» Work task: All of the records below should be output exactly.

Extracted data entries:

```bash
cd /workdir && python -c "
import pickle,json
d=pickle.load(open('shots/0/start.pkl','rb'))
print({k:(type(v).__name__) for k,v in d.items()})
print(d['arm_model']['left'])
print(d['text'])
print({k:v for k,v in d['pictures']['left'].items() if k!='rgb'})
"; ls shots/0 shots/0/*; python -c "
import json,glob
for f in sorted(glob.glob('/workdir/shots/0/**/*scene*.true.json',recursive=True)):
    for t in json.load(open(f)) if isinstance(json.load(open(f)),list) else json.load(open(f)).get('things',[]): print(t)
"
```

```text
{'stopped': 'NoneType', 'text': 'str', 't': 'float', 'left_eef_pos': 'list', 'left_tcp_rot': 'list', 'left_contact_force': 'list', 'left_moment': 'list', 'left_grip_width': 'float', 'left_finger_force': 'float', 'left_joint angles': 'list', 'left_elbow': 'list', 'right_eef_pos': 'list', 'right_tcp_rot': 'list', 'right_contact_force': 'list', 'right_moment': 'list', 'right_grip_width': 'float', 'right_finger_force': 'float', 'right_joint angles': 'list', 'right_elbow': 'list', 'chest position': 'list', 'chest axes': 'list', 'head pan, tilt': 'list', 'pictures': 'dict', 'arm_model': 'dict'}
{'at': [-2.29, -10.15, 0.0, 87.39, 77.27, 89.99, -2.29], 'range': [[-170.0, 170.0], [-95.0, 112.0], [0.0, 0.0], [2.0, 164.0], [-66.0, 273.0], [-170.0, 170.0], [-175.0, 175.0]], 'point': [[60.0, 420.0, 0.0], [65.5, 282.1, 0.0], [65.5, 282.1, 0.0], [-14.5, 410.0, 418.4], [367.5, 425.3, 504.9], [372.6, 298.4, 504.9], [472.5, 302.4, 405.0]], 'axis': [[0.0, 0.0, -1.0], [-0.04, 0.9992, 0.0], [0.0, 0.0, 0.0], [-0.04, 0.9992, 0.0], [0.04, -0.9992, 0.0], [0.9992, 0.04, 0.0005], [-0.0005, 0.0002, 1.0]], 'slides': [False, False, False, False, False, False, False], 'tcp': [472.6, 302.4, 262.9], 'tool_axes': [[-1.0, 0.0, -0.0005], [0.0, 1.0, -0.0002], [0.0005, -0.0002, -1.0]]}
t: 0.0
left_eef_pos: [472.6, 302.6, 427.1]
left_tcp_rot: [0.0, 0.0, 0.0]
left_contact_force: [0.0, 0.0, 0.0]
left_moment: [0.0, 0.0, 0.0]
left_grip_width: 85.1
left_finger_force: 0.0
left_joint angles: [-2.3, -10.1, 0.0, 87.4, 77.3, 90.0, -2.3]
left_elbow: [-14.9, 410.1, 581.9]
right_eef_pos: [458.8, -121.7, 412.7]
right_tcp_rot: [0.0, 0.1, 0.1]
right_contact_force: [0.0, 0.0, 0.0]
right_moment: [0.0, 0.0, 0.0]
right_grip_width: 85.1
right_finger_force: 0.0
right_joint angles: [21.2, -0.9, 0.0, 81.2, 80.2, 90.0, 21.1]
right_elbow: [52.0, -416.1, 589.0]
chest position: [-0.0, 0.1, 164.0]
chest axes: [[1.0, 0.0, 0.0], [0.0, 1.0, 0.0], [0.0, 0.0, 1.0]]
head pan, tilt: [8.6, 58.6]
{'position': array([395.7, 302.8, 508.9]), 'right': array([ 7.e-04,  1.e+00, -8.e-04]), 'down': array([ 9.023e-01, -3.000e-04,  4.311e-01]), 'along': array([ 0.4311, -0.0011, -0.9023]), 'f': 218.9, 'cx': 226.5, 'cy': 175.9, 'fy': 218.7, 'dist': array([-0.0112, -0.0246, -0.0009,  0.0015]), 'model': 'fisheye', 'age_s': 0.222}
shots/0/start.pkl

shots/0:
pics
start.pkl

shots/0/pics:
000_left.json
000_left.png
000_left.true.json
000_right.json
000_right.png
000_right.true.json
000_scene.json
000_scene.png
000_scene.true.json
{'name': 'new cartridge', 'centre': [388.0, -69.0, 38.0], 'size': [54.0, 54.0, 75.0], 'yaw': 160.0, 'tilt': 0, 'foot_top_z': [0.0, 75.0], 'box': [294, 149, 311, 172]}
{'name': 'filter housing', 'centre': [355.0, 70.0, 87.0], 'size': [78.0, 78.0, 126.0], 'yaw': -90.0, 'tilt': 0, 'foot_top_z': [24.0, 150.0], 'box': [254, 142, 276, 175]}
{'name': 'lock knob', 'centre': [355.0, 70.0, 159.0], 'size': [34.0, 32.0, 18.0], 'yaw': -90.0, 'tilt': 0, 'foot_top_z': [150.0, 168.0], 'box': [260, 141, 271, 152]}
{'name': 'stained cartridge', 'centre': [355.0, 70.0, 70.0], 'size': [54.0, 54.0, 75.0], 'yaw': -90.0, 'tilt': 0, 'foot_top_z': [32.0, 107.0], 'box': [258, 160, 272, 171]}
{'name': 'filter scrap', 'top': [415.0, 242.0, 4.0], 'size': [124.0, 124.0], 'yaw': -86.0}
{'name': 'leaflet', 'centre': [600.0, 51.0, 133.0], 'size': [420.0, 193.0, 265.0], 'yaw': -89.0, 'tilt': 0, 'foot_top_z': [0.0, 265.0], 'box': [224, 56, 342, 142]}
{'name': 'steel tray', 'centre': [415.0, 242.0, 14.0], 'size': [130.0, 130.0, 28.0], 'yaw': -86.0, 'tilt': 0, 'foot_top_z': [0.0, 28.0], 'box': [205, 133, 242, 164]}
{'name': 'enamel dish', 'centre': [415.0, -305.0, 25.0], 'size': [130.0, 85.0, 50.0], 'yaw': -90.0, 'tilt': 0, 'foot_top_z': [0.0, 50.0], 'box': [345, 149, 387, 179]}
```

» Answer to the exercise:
```bash
cd /workdir && python -c "
import pickle,json
d=pickle.load(open('shots/0/start.pkl','rb'))
print({k:(type(v).__name__) for k,v in d.items()})
print(d['arm_model']['left'])
print(d['text'])
print({k:v for k,v in d['pictures']['left'].items() if k!='rgb'})
"; ls shots/0 shots/0/*; python -c "
import json,glob
for f in sorted(glob.glob('/workdir/shots/0/**/*scene*.true.json',recursive=True)):
    for t in json.load(open(f)) if isinstance(json.load(open(f)),list) else json.load(open(f)).get('things',[]): print(t)
"
```

```text
{'stopped': 'NoneType', 'text': 'str', 't': 'float', 'left_eef_pos': 'list', 'left_tcp_rot': 'list', 'left_contact_force': 'list', 'left_moment': 'list', 'left_grip_width': 'float', 'left_finger_force': 'float', 'left_joint angles': 'list', 'left_elbow': 'list', 'right_eef_pos': 'list', 'right_tcp_rot': 'list', 'right_contact_force': 'list', 'right_moment': 'list', 'right_grip_width': 'float', 'right_finger_force': 'float', 'right_joint angles': 'list', 'right_elbow': 'list', 'chest position': 'list', 'chest axes': 'list', 'head pan, tilt': 'list', 'pictures': 'dict', 'arm_model': 'dict'}
{'at': [-2.29, -10.15, 0.0, 87.39, 77.27, 89.99, -2.29], 'range': [[-170.0, 170.0], [-95.0, 112.0], [0.0, 0.0], [2.0, 164.0], [-66.0, 273.0], [-170.0, 170.0], [-175.0, 175.0]], 'point': [[60.0, 420.0, 0.0], [65.5, 282.1, 0.0], [65.5, 282.1, 0.0], [-14.5, 410.0, 418.4], [367.5, 425.3, 504.9], [372.6, 298.4, 504.9], [472.5, 302.4, 405.0]], 'axis': [[0.0, 0.0, -1.0], [-0.04, 0.9992, 0.0], [0.0, 0.0, 0.0], [-0.04, 0.9992, 0.0], [0.04, -0.9992, 0.0], [0.9992, 0.04, 0.0005], [-0.0005, 0.0002, 1.0]], 'slides': [False, False, False, False, False, False, False], 'tcp': [472.6, 302.4, 262.9], 'tool_axes': [[-1.0, 0.0, -0.0005], [0.0, 1.0, -0.0002], [0.0005, -0.0002, -1.0]]}
t: 0.0
left_eef_pos: [472.6, 302.6, 427.1]
left_tcp_rot: [0.0, 0.0, 0.0]
left_contact_force: [0.0, 0.0, 0.0]
left_moment: [0.0, 0.0, 0.0]
left_grip_width: 85.1
left_finger_force: 0.0
left_joint angles: [-2.3, -10.1, 0.0, 87.4, 77.3, 90.0, -2.3]
left_elbow: [-14.9, 410.1, 581.9]
right_eef_pos: [458.8, -121.7, 412.7]
right_tcp_rot: [0.0, 0.1, 0.1]
right_contact_force: [0.0, 0.0, 0.0]
right_moment: [0.0, 0.0, 0.0]
right_grip_width: 85.1
right_finger_force: 0.0
right_joint angles: [21.2, -0.9, 0.0, 81.2, 80.2, 90.0, 21.1]
right_elbow: [52.0, -416.1, 589.0]
chest position: [-0.0, 0.1, 164.0]
chest axes: [[1.0, 0.0, 0.0], [0.0, 1.0, 0.0], [0.0, 0.0, 1.0]]
head pan, tilt: [8.6, 58.6]
{'position': array([395.7, 302.8, 508.9]), 'right': array([ 7.e-04,  1.e+00, -8.e-04]), 'down': array([ 9.023e-01, -3.000e-04,  4.311e-01]), 'along': array([ 0.4311, -0.0011, -0.9023]), 'f': 218.9, 'cx': 226.5, 'cy': 175.9, 'fy': 218.7, 'dist': array([-0.0112, -0.0246, -0.0009,  0.0015]), 'model': 'fisheye', 'age_s': 0.222}
shots/0/start.pkl

shots/0:
pics
start.pkl

shots/0/pics:
000_left.json
000_left.png
000_left.true.json
000_right.json
000_right.png
000_right.true.json
000_scene.json
000_scene.png
000_scene.true.json
{'name': 'new cartridge', 'centre': [388.0, -69.0, 38.0], 'size': [54.0, 54.0, 75.0], 'yaw': 160.0, 'tilt': 0, 'foot_top_z': [0.0, 75.0], 'box': [294, 149, 311, 172]}
{'name': 'filter housing', 'centre': [355.0, 70.0, 87.0], 'size': [78.0, 78.0, 126.0], 'yaw': -90.0, 'tilt': 0, 'foot_top_z': [24.0, 150.0], 'box': [254, 142, 276, 175]}
{'name': 'lock knob', 'centre': [355.0, 70.0, 159.0], 'size': [34.0, 32.0, 18.0], 'yaw': -90.0, 'tilt': 0, 'foot_top_z': [150.0, 168.0], 'box': [260, 141, 271, 152]}
{'name': 'stained cartridge', 'centre': [355.0, 70.0, 70.0], 'size': [54.0, 54.0, 75.0], 'yaw': -90.0, 'tilt': 0, 'foot_top_z': [32.0, 107.0], 'box': [258, 160, 272, 171]}
{'name': 'filter scrap', 'top': [415.0, 242.0, 4.0], 'size': [124.0, 124.0], 'yaw': -86.0}
{'name': 'leaflet', 'centre': [600.0, 51.0, 133.0], 'size': [420.0, 193.0, 265.0], 'yaw': -89.0, 'tilt': 0, 'foot_top_z': [0.0, 265.0], 'box': [224, 56, 342, 142]}
{'name': 'steel tray', 'centre': [415.0, 242.0, 14.0], 'size': [130.0, 130.0, 28.0], 'yaw': -86.0, 'tilt': 0, 'foot_top_z': [0.0, 28.0], 'box': [205, 133, 242, 164]}
{'name': 'enamel dish', 'centre': [415.0, -305.0, 25.0], 'size': [130.0, 85.0, 50.0], 'yaw': -90.0, 'tilt': 0, 'foot_top_z': [0.0, 50.0], 'box': [345, 149, 387, 179]}
```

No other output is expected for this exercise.